Research interest
I am currently a full-time CNRS senior researcher at the Universite Paul Sabatier (Toulouse, France). I am part of the Laboratoire de Chimie et Physique Quantiques (UMR5626) within the THEO group.
ERC Consolidator grant (No. 863481):
Processes related to electronically excited states are central in chemistry, physics, and biology, playing a key role in ubiquitous processes such as photochemistry, catalysis, and solar cell technology. However, defining an effective method that reliably provides accurate excited-state energies remains a major challenge in theoretical chemistry. In PTEROSOR, we aim at developing a totally novel approach to obtain excited-state energies and wave functions in molecular sys- tems thanks to the properties of non-Hermitian Hamiltonians. Our key idea is to perform an analytic continuation of conventional computational chemistry methods. Indeed, through the complex plane, ground and excited states can be naturally connected. In a non-Hermitian complex picture, the energy levels are sheets of a more complicated topological manifold called Riemann surface and they are smooth and continuous analytic continuation of one another. PTEROSOR’s main goal is to develop a new theoretical approach allowing to connect, through the complex plane, electronic states. Instead of Hermitian Hamiltonians, we propose to use a more general class of Hamiltonians which have the property of being PT- symmetric, i.e., invariant with respect to combined parity reflection P and time reversal T. This weaker condition ensures a real energy spectrum in unbroken PT-symmetric regions. PT-symmetric Hamiltonians can be seen as analytic continuation of conventional Hermitian Hamiltonians.
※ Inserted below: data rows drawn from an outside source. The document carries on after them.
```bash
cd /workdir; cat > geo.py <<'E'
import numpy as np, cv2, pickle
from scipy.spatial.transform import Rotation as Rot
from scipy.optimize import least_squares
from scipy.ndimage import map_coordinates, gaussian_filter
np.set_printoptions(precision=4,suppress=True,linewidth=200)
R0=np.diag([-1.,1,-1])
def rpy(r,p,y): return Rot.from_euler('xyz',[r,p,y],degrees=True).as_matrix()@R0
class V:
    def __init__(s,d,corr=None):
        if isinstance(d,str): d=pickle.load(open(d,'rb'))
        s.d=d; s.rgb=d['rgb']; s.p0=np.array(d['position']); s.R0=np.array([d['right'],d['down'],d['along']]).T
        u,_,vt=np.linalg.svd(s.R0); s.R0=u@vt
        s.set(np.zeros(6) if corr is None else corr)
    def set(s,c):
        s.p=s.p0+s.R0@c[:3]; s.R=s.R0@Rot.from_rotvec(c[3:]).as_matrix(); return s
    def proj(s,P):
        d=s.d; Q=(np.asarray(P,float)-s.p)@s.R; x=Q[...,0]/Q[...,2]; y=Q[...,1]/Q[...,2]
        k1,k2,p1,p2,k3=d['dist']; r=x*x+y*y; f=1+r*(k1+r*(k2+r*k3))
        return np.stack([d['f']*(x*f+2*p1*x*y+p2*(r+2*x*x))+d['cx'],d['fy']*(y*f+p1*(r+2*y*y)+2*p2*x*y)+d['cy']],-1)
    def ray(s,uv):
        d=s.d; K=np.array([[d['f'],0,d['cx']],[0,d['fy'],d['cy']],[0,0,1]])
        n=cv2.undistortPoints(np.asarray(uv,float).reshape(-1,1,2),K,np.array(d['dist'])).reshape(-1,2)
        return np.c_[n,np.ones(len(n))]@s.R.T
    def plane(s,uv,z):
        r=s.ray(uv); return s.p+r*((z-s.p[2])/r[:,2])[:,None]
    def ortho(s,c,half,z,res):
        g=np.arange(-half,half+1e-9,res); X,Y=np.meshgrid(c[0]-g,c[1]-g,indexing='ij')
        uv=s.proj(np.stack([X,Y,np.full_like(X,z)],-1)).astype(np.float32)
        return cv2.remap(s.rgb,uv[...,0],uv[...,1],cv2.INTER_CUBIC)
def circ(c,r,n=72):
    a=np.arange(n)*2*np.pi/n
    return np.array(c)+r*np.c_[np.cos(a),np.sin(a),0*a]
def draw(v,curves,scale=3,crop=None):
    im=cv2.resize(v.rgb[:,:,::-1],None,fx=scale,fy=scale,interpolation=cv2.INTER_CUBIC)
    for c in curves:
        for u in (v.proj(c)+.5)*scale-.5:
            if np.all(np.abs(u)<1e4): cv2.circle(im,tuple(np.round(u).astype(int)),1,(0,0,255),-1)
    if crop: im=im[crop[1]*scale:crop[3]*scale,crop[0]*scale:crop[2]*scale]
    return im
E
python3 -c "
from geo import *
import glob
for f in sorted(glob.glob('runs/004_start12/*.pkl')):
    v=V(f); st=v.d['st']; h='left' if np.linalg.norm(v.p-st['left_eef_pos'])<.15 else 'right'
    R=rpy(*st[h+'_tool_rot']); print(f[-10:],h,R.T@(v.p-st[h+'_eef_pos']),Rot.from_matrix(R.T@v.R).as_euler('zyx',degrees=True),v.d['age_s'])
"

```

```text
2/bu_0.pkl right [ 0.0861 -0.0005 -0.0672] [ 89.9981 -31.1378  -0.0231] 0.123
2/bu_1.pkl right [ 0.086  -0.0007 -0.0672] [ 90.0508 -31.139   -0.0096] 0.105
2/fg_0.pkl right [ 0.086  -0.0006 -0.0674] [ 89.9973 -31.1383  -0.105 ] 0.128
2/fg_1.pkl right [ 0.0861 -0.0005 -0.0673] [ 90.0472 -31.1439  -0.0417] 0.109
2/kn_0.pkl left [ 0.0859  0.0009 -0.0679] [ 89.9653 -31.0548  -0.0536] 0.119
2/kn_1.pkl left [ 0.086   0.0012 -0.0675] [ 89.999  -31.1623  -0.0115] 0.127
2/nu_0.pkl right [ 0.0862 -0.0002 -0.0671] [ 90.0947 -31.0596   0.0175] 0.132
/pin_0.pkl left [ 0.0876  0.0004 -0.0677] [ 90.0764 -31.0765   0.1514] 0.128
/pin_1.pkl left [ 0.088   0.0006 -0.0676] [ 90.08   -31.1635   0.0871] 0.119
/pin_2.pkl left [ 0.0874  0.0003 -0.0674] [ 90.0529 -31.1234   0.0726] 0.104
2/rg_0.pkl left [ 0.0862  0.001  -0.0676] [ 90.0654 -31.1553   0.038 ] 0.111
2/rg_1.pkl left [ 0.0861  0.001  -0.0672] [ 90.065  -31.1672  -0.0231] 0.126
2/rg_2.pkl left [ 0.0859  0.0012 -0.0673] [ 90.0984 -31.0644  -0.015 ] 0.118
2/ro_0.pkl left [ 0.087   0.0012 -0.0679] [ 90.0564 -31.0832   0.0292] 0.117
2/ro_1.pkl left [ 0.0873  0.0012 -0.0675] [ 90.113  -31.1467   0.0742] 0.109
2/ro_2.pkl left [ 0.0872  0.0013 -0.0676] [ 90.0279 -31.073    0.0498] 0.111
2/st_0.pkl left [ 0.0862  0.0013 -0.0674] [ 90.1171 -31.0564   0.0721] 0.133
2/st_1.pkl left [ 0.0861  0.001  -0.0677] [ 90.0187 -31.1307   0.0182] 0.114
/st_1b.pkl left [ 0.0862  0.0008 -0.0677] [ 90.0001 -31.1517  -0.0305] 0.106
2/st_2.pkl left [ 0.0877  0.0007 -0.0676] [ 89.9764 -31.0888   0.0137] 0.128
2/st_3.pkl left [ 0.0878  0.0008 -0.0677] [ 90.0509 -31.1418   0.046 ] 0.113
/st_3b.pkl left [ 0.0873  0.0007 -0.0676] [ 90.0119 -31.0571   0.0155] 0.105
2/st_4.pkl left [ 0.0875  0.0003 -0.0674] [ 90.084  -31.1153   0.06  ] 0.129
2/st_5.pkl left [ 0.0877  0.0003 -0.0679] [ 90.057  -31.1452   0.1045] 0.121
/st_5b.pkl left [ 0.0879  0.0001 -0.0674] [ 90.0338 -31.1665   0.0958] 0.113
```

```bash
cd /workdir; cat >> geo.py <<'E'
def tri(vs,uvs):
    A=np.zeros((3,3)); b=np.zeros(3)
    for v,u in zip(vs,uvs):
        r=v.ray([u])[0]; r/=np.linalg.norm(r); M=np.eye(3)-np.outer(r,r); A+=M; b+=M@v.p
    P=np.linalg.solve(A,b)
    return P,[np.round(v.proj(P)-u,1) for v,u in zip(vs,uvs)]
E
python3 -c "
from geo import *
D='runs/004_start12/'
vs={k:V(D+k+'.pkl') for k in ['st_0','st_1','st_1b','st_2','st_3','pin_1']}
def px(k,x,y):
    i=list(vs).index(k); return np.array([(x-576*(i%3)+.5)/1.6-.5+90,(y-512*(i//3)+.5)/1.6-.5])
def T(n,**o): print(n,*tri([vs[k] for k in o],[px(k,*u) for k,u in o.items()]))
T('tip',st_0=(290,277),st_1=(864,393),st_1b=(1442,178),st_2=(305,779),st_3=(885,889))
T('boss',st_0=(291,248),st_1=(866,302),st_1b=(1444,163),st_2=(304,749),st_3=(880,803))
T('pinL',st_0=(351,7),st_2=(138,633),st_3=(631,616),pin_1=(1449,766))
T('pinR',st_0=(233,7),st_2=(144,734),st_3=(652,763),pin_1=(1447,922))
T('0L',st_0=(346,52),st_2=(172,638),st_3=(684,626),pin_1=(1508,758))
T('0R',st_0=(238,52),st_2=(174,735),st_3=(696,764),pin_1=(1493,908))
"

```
Using PT-symmetric quantum theory, an Hermitian Hamiltonian can be analytically continued into the complex plane, becoming non-Hermitian in the process and exposing the fundamental topology of eigenstates. Our gateway between ground and excited states are provided by exceptional points which lie at the boundary between broken and unbroken PT-symmetric regions.
Multireference quasiparticles for strong correlation
This project proposes to tackle the problem of describing strong electron correlation by combining two different, yet complementary, approaches: a quantum chemistry description based on multireference wave functions and a condensed matter description based on quasiparticles, hence contemplating the concept of multireference quasiparticles This project has received financial support from the CNRS through the 80|Prime program, and is also supported through the EUR grant NanoX ANR-17-EURE-0009 in the framework of the ``Programme des Investissements d’Avenir’'.
Habilitation
My HDR memoir describe succinctly several studies we have been doing on model two-electron systems. In particular, we introduced a novel class a quasi-exactly solvable systems, shedding new lights on the universality of correlation effects in two-electrons systems. Second, I present the work we performed on the mathematical properties of a new family of uniform electron gases as well as the development of a new class of density functionals based on this new paradigm. Third, new recurrence relations for three- and four-electron integrals as well as their fundamental integrals and upper bounds will are discussed. In particular, our strategy to bound rigorously and efficiently these many-electron integrals is presented.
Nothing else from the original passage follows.